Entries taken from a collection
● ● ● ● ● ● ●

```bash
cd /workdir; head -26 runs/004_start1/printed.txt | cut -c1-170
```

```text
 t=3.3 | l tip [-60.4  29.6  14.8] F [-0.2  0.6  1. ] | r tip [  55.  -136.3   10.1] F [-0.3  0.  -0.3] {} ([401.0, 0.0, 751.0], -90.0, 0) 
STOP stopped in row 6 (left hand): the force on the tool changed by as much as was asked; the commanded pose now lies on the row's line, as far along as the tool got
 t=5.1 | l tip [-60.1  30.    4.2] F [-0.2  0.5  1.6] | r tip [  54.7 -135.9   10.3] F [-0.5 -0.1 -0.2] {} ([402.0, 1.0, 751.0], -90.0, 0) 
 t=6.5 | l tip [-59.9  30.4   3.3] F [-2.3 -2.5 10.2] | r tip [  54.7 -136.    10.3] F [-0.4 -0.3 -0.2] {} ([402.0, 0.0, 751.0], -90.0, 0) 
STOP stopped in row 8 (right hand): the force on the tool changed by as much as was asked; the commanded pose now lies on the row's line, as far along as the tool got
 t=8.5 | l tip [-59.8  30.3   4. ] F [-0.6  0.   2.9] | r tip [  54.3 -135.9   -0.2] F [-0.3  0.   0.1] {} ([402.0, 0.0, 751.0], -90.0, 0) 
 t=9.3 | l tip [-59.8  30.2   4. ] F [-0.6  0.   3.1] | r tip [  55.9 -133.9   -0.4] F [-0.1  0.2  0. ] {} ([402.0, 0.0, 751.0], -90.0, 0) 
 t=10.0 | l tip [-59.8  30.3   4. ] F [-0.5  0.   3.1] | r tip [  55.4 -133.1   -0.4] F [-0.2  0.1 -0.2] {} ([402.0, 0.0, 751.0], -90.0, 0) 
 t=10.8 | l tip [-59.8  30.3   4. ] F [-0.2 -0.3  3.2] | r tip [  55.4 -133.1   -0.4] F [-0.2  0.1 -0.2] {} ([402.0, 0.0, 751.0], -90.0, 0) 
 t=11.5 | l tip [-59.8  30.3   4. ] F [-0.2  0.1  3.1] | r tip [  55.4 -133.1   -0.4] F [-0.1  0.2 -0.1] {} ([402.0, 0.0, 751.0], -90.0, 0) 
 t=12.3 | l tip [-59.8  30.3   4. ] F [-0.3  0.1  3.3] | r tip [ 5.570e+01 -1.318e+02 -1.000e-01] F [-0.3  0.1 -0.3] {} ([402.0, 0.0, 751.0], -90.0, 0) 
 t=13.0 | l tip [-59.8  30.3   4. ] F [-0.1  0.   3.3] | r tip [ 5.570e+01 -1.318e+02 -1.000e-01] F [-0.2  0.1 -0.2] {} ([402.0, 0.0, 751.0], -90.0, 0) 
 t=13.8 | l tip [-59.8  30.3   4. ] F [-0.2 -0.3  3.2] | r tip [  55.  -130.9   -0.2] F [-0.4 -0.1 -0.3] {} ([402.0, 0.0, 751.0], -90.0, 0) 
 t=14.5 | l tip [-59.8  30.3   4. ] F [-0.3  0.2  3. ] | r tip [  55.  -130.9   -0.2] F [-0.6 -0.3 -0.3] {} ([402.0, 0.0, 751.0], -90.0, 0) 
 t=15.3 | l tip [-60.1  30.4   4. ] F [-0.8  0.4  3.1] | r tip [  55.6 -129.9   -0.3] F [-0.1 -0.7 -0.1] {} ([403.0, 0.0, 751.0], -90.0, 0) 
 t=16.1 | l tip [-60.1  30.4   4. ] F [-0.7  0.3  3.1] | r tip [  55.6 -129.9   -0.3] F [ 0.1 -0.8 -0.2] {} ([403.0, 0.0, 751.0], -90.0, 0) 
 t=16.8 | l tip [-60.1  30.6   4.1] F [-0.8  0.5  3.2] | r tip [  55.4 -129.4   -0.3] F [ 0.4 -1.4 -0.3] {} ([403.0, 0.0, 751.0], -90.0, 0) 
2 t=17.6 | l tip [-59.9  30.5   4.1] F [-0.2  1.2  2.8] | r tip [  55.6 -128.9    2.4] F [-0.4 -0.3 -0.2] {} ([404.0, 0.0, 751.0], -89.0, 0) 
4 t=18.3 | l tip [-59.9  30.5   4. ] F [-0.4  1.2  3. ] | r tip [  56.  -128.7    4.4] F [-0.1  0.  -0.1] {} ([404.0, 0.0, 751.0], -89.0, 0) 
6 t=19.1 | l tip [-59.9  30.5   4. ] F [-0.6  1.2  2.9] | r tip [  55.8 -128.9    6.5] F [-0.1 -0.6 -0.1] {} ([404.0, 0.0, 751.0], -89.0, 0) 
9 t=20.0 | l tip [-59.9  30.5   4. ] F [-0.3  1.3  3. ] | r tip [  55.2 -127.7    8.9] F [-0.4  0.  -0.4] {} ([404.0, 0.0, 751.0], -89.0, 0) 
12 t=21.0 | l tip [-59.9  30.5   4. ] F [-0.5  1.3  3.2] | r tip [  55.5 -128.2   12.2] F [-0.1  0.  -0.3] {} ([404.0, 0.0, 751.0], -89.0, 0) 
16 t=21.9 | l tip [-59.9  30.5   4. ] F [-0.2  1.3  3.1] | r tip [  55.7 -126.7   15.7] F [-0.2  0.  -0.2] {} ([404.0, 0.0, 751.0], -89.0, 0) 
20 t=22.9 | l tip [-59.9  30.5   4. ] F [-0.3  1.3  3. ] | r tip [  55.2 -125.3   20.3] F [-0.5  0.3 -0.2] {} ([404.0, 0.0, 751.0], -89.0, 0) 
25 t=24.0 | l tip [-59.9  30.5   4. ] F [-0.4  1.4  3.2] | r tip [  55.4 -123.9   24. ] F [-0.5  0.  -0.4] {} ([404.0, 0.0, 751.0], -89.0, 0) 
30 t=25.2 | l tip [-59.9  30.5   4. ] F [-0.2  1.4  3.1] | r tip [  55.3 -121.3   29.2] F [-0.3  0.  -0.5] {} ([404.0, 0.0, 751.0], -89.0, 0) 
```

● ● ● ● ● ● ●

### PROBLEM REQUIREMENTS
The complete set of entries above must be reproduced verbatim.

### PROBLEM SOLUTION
```bash
cd /workdir; head -26 runs/004_start1/printed.txt | cut -c1-170
```

```text
 t=3.3 | l tip [-60.4  29.6  14.8] F [-0.2  0.6  1. ] | r tip [  55.  -136.3   10.1] F [-0.3  0.  -0.3] {} ([401.0, 0.0, 751.0], -90.0, 0) 
STOP stopped in row 6 (left hand): the force on the tool changed by as much as was asked; the commanded pose now lies on the row's line, as far along as the tool got
 t=5.1 | l tip [-60.1  30.    4.2] F [-0.2  0.5  1.6] | r tip [  54.7 -135.9   10.3] F [-0.5 -0.1 -0.2] {} ([402.0, 1.0, 751.0], -90.0, 0) 
 t=6.5 | l tip [-59.9  30.4   3.3] F [-2.3 -2.5 10.2] | r tip [  54.7 -136.    10.3] F [-0.4 -0.3 -0.2] {} ([402.0, 0.0, 751.0], -90.0, 0) 
STOP stopped in row 8 (right hand): the force on the tool changed by as much as was asked; the commanded pose now lies on the row's line, as far along as the tool got
 t=8.5 | l tip [-59.8  30.3   4. ] F [-0.6  0.   2.9] | r tip [  54.3 -135.9   -0.2] F [-0.3  0.   0.1] {} ([402.0, 0.0, 751.0], -90.0, 0) 
 t=9.3 | l tip [-59.8  30.2   4. ] F [-0.6  0.   3.1] | r tip [  55.9 -133.9   -0.4] F [-0.1  0.2  0. ] {} ([402.0, 0.0, 751.0], -90.0, 0) 
 t=10.0 | l tip [-59.8  30.3   4. ] F [-0.5  0.   3.1] | r tip [  55.4 -133.1   -0.4] F [-0.2  0.1 -0.2] {} ([402.0, 0.0, 751.0], -90.0, 0) 
 t=10.8 | l tip [-59.8  30.3   4. ] F [-0.2 -0.3  3.2] | r tip [  55.4 -133.1   -0.4] F [-0.2  0.1 -0.2] {} ([402.0, 0.0, 751.0], -90.0, 0) 
 t=11.5 | l tip [-59.8  30.3   4. ] F [-0.2  0.1  3.1] | r tip [  55.4 -133.1   -0.4] F [-0.1  0.2 -0.1] {} ([402.0, 0.0, 751.0], -90.0, 0) 
 t=12.3 | l tip [-59.8  30.3   4. ] F [-0.3  0.1  3.3] | r tip [ 5.570e+01 -1.318e+02 -1.000e-01] F [-0.3  0.1 -0.3] {} ([402.0, 0.0, 751.0], -90.0, 0) 
 t=13.0 | l tip [-59.8  30.3   4. ] F [-0.1  0.   3.3] | r tip [ 5.570e+01 -1.318e+02 -1.000e-01] F [-0.2  0.1 -0.2] {} ([402.0, 0.0, 751.0], -90.0, 0) 
 t=13.8 | l tip [-59.8  30.3   4. ] F [-0.2 -0.3  3.2] | r tip [  55.  -130.9   -0.2] F [-0.4 -0.1 -0.3] {} ([402.0, 0.0, 751.0], -90.0, 0) 
 t=14.5 | l tip [-59.8  30.3   4. ] F [-0.3  0.2  3. ] | r tip [  55.  -130.9   -0.2] F [-0.6 -0.3 -0.3] {} ([402.0, 0.0, 751.0], -90.0, 0) 
 t=15.3 | l tip [-60.1  30.4   4. ] F [-0.8  0.4  3.1] | r tip [  55.6 -129.9   -0.3] F [-0.1 -0.7 -0.1] {} ([403.0, 0.0, 751.0], -90.0, 0) 
 t=16.1 | l tip [-60.1  30.4   4. ] F [-0.7  0.3  3.1] | r tip [  55.6 -129.9   -0.3] F [ 0.1 -0.8 -0.2] {} ([403.0, 0.0, 751.0], -90.0, 0) 
 t=16.8 | l tip [-60.1  30.6   4.1] F [-0.8  0.5  3.2] | r tip [  55.4 -129.4   -0.3] F [ 0.4 -1.4 -0.3] {} ([403.0, 0.0, 751.0], -90.0, 0) 
2 t=17.6 | l tip [-59.9  30.5   4.1] F [-0.2  1.2  2.8] | r tip [  55.6 -128.9    2.4] F [-0.4 -0.3 -0.2] {} ([404.0, 0.0, 751.0], -89.0, 0) 
4 t=18.3 | l tip [-59.9  30.5   4. ] F [-0.4  1.2  3. ] | r tip [  56.  -128.7    4.4] F [-0.1  0.  -0.1] {} ([404.0, 0.0, 751.0], -89.0, 0) 
6 t=19.1 | l tip [-59.9  30.5   4. ] F [-0.6  1.2  2.9] | r tip [  55.8 -128.9    6.5] F [-0.1 -0.6 -0.1] {} ([404.0, 0.0, 751.0], -89.0, 0) 
9 t=20.0 | l tip [-59.9  30.5   4. ] F [-0.3  1.3  3. ] | r tip [  55.2 -127.7    8.9] F [-0.4  0.  -0.4] {} ([404.0, 0.0, 751.0], -89.0, 0) 
12 t=21.0 | l tip [-59.9  30.5   4. ] F [-0.5  1.3  3.2] | r tip [  55.5 -128.2   12.2] F [-0.1  0.  -0.3] {} ([404.0, 0.0, 751.0], -89.0, 0) 
16 t=21.9 | l tip [-59.9  30.5   4. ] F [-0.2  1.3  3.1] | r tip [  55.7 -126.7   15.7] F [-0.2  0.  -0.2] {} ([404.0, 0.0, 751.0], -89.0, 0) 
20 t=22.9 | l tip [-59.9  30.5   4. ] F [-0.3  1.3  3. ] | r tip [  55.2 -125.3   20.3] F [-0.5  0.3 -0.2] {} ([404.0, 0.0, 751.0], -89.0, 0) 
25 t=24.0 | l tip [-59.9  30.5   4. ] F [-0.4  1.4  3.2] | r tip [  55.4 -123.9   24. ] F [-0.5  0.  -0.4] {} ([404.0, 0.0, 751.0], -89.0, 0) 
30 t=25.2 | l tip [-59.9  30.5   4. ] F [-0.2  1.4  3.1] | r tip [  55.3 -121.3   29.2] F [-0.3  0.  -0.5] {} ([404.0, 0.0, 751.0], -89.0, 0) 
```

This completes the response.